Israel Lobbies US Lawmakers Against Iran Deal

Israel Lobbies US Lawmakers Against Iran Deal

Israeli Prime Minister Benjamin Netanyahu has launched a US television news blitz to denounce the White House's preliminary deal to rein in Iran's nuclear programme.

Dismissing the pact as a deeply flawed framework, Mr Netanyahu pressed American lawmakers not to give Tehran "a free path to the bomb".

He said he had spoken with nearly two thirds of US House of Representatives' members and a similar number in the Senate, both Democrats and Republicans, about the issue.

The agreement was announced on Thursday in Lausanne, Switzerland , after years of negotiations between the US, Britain, France, Russia, China and Germany on one side and Iran on the other.

The negotiations, which have a 30 June deadline for final agreement, aim to significantly pare back Iran's nuclear technology while easing international sanctions on Tehran.

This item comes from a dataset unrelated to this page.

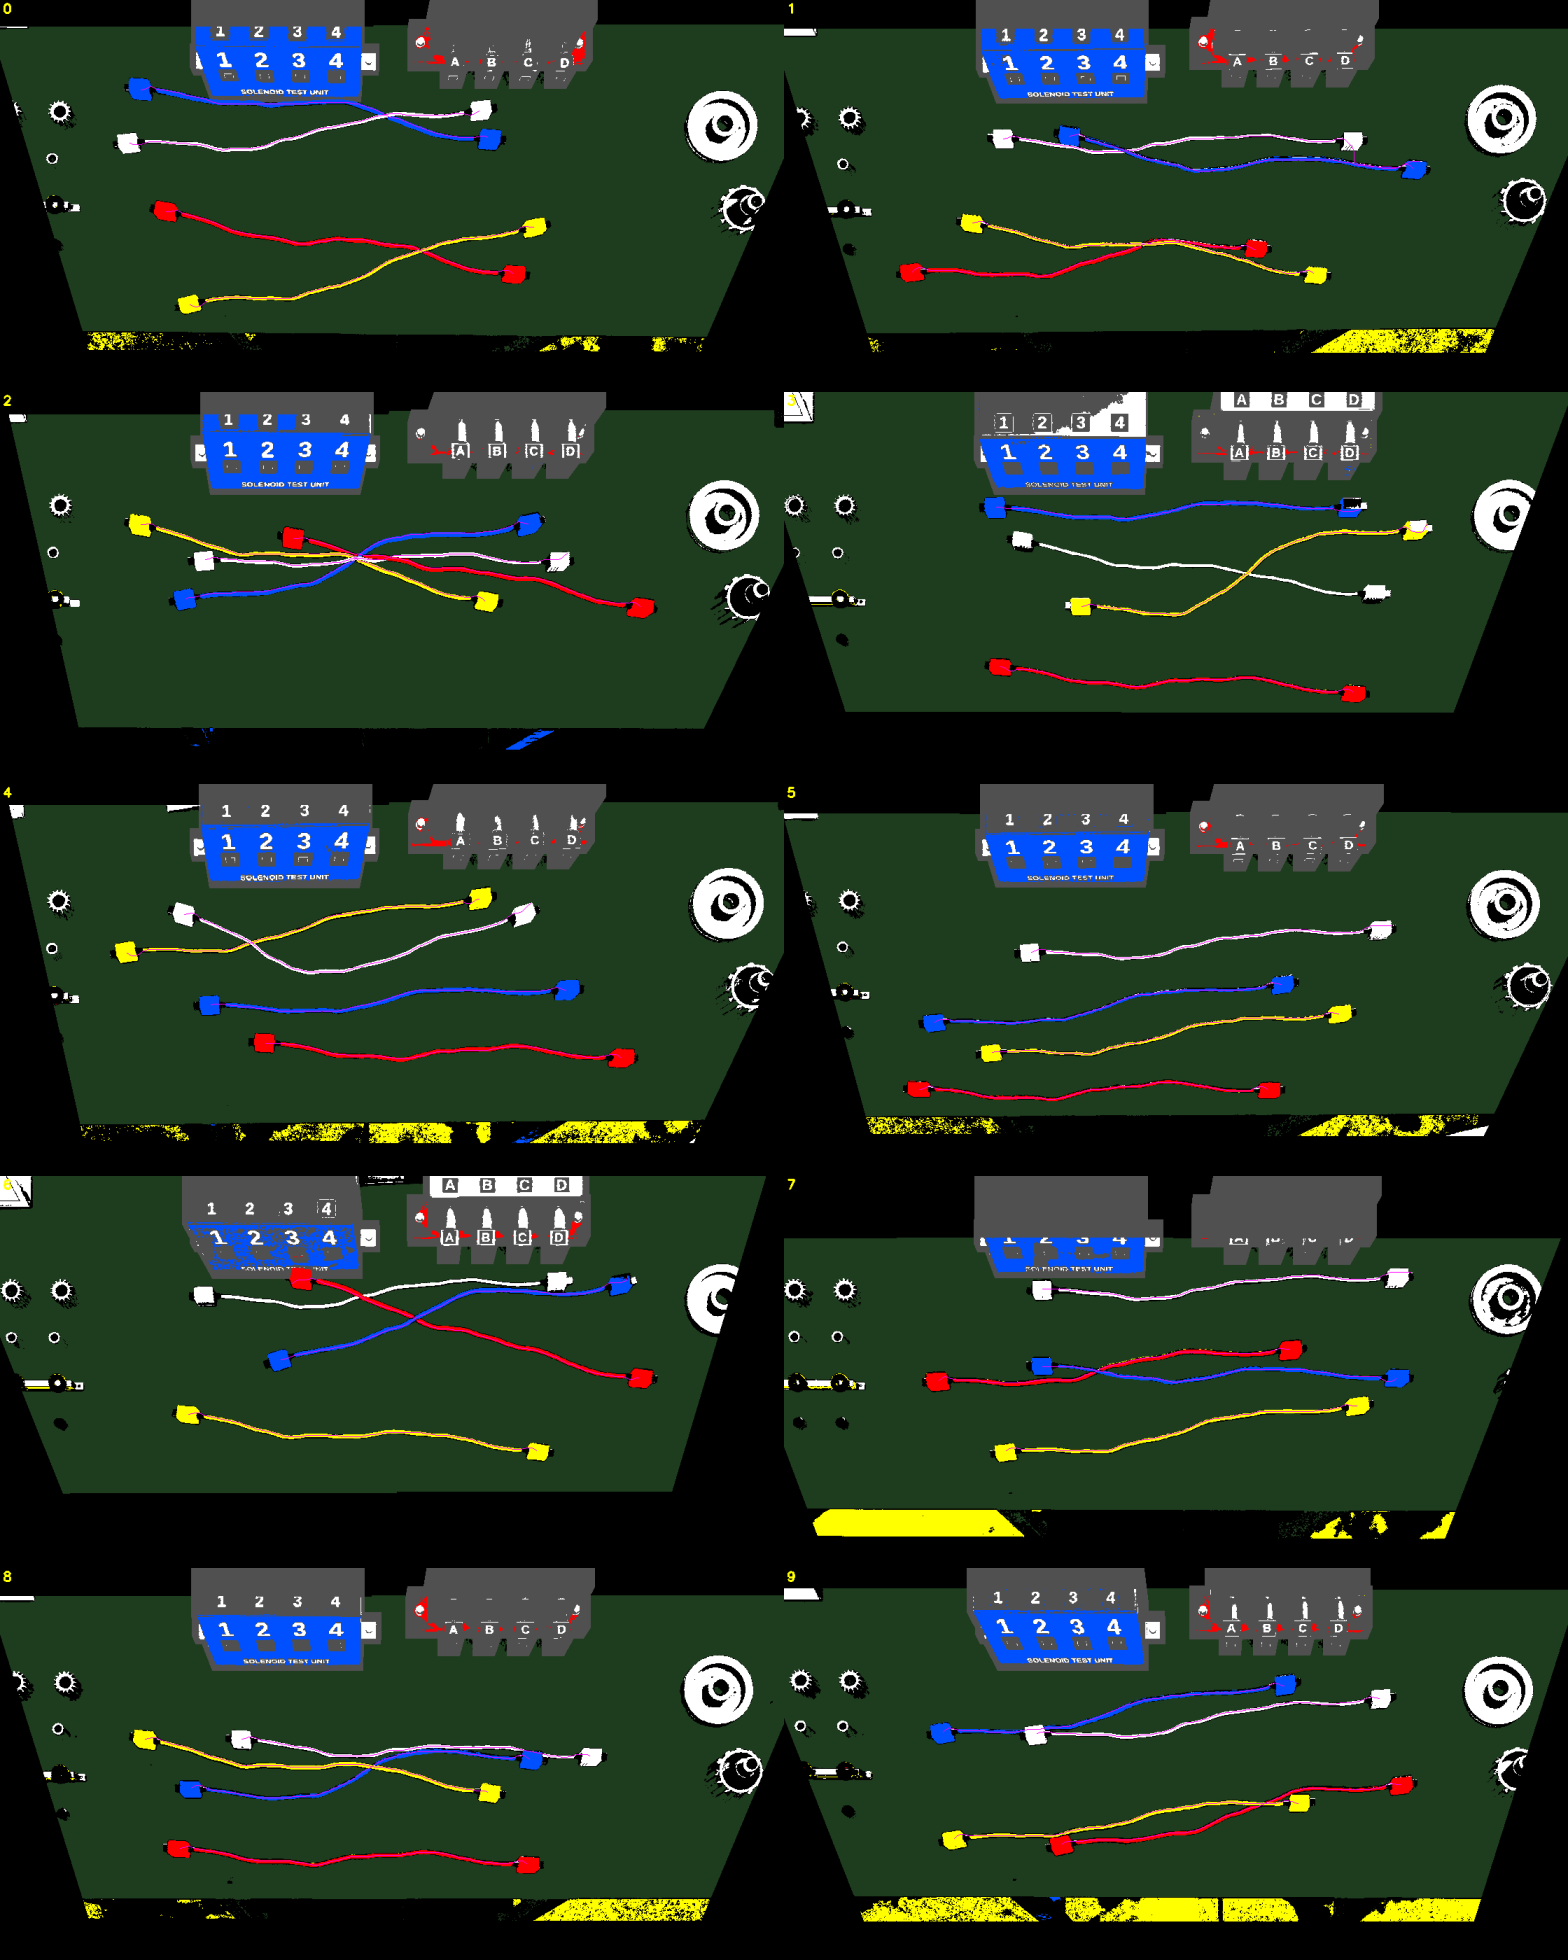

If enacted, the deal would strip down Iran's programme, which it insists is peaceful, for a decade and curtail other parts of it for another five years.

But Mr Netanyahu, who has said Iran's nuclear efforts threaten Israel's very existence, believes the deal leaves too much of Tehran's programme intact.

He told CNN's State of the Union: "This is a world issue because everyone is going to be threatened by the pre-eminent terrorist state of our time, keeping the infrastructure to produce not one nuclear bomb but many, many nuclear bombs down the line."

Appearing on NBC's Meet the Press, Mr Netanyahu said: "I'm not trying to kill any deal.

"I'm trying to kill a bad deal."

Meanwhile, the chairman of the Senate Foreign Relations Committee said Congressional scrutiny of the agreement would be vital.

"It's very important that Congress is in the middle of this, understanding, teasing out, asking those important questions," Senator Bob Corker told Fox News Sunday.

Republicans, who control both chambers of Congress, and some Democrats are preparing legislation which would entail a vote in Congress on any Iran deal.

Mr Obama has said he would veto legislation demanding an up-or-down vote on the pact.

It is unclear whether opponents of the deal would be able to muster the votes needed to override such a veto.

Relations between Israel and the US were badly damaged when Mr Netanyahu last month addressed Congress to attack the nuclear talks, in a trip organised without consulting the White House in advance.